One summer when I was buying sunscreen at the Happy Harry’s pharmacy near my parents’ house, I saw a newspaper article taped to the counter next to a donation jar. The donations were needed for the family of two women who were crushed when a dump truck was trying to make a sharp turn and tipped over onto their car, crushing them. The accident took place outside Bootsie’s Barbecue, a place down the street from my parents where we bought dinner a couple times every summer. I had never heard of the accident, and neither had my parents, but it seemed especially sad to me, because they probably never saw it coming. The roof probably started caving in on them and before they could figure out what was happening they were gone. This seemed like a freak accident to me, until a few weeks ago when I was driving with my kids to my sister’s house. We were headed through the center of bustling Pittsville, Maryland, and I was a little distracted by the sign that my sister and her husband had hung on the building where they will soon be opening a new restaurant. When my eyes returned to the road, I saw a dump truck careening toward me up on two wheels. I swung my car way out to the right, certain that some part of the truck or whatever was inside it was about to come bouncing through my windshield or down onto my roof. Fortunately, somehow the truck managed to right itself and sped away, leaving me a shivering mess on the side of the road. Unlike so many people, I had actually had a chance to consider this manner of death, since I had read about the other two women. But that didn’t make the moments of uncertainty any less traumatic or make me any more prepared for what could have happened.

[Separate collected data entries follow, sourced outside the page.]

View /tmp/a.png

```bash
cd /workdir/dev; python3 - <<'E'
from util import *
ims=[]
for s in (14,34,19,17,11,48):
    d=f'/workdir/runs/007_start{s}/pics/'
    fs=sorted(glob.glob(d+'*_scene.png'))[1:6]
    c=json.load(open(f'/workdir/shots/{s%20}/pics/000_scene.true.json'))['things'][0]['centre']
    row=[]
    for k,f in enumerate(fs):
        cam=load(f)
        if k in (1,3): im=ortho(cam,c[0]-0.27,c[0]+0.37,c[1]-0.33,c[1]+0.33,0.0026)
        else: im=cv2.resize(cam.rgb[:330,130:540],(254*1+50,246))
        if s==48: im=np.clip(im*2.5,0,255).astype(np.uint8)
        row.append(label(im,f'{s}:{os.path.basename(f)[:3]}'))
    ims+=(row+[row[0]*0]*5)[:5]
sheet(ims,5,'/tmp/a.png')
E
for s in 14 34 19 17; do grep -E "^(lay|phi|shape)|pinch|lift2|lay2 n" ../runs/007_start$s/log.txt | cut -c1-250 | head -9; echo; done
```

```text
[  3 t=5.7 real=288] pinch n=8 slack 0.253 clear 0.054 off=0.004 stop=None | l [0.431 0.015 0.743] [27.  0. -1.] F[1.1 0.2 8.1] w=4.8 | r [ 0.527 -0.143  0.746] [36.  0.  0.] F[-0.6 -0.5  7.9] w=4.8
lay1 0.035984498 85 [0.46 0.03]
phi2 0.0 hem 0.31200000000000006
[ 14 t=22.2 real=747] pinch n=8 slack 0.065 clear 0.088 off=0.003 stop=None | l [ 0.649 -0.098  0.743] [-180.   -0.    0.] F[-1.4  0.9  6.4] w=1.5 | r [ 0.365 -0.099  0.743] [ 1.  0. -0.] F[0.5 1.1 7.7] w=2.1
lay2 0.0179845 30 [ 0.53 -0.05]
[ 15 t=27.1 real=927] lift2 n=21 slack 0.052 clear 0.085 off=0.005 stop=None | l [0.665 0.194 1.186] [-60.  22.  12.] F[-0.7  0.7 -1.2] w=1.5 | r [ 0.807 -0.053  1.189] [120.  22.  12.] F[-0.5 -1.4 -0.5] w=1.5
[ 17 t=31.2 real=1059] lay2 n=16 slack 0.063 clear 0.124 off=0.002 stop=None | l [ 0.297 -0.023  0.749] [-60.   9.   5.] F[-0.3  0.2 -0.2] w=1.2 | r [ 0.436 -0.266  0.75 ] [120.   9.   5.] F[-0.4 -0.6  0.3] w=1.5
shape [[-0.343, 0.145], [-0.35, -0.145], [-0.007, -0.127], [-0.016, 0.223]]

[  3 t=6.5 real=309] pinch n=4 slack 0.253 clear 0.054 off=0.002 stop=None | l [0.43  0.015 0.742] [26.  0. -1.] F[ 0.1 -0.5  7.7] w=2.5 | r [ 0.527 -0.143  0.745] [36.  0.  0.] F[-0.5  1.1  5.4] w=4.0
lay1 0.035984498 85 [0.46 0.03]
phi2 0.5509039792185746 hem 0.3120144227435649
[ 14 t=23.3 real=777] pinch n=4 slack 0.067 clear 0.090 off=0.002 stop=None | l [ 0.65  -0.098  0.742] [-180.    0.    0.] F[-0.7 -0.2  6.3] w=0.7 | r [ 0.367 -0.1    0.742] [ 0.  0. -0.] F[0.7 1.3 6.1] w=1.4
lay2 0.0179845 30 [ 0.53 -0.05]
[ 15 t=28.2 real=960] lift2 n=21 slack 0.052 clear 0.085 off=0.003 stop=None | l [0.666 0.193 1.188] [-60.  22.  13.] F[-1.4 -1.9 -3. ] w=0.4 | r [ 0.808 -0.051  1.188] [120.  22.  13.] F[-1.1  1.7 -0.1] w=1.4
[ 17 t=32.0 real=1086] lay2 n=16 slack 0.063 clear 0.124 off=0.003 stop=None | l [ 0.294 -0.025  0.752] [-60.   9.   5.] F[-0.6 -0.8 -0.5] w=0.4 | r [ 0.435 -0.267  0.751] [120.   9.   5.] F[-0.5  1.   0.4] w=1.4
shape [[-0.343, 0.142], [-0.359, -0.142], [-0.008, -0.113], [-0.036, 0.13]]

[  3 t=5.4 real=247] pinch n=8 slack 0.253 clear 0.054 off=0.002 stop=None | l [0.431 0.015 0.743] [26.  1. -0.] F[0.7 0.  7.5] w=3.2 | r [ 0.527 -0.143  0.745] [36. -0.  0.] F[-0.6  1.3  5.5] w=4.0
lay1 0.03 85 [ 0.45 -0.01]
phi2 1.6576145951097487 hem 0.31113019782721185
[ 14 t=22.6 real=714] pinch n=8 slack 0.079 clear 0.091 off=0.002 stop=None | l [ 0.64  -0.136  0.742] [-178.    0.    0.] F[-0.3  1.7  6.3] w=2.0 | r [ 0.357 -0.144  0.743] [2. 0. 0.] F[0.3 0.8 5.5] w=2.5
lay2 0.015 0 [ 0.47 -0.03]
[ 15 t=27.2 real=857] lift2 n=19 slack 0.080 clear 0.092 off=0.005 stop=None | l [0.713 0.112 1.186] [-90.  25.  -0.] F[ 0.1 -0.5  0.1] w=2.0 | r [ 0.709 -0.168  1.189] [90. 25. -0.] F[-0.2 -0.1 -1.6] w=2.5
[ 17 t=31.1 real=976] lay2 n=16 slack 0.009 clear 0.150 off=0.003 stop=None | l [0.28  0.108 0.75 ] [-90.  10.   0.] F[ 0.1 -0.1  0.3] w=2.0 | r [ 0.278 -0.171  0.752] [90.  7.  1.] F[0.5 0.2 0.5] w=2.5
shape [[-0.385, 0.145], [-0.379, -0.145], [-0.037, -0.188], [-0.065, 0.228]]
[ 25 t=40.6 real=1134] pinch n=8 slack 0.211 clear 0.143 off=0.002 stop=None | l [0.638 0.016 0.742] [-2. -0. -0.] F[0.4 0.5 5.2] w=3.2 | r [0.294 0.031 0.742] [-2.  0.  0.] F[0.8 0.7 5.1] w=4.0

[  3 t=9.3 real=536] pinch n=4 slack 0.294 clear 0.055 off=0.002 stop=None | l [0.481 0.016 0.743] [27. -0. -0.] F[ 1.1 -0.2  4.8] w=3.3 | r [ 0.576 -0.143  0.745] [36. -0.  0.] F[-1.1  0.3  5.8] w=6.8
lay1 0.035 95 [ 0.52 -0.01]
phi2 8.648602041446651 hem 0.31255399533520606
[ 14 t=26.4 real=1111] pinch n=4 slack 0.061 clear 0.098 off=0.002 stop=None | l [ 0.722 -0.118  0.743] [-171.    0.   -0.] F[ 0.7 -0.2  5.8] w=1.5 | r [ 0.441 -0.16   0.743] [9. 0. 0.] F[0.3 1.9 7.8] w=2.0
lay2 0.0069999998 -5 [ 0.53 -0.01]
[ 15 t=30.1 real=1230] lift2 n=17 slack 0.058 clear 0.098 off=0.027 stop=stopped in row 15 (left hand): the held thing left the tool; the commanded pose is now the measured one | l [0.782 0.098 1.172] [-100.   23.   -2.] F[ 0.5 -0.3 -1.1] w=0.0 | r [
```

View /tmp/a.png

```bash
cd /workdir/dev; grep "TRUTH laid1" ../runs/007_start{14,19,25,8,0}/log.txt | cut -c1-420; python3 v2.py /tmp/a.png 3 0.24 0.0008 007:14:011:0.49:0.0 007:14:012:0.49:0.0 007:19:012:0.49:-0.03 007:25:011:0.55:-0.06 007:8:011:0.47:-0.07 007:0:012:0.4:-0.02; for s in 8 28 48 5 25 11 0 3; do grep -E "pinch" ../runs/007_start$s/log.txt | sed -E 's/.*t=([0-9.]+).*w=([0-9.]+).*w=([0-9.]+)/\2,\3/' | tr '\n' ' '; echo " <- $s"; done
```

Spc. Bandhold was a guy who a few years ago was working at a casino in Portugal and going home every night to his wife and kids, and suddenly he was a guy facing explosion in the desert. Every other soldier there must have a similar story, and be living a life that he/she couldn’t have imagined just a few years ago. Even as I sit in the safety of our home, the potential disasters, diseases, and attackers are lurking out there. I wish we could all be like the guy in the movie Big Fish, and declare “This is not how I go” to stop the unthinkable from happening. However, I guess the only thing I can do now is ignore the potential for death and go on with life. And I will take some comfort in the fact that the odds are pretty good now that a dump truck will not come close to tipping over on me again.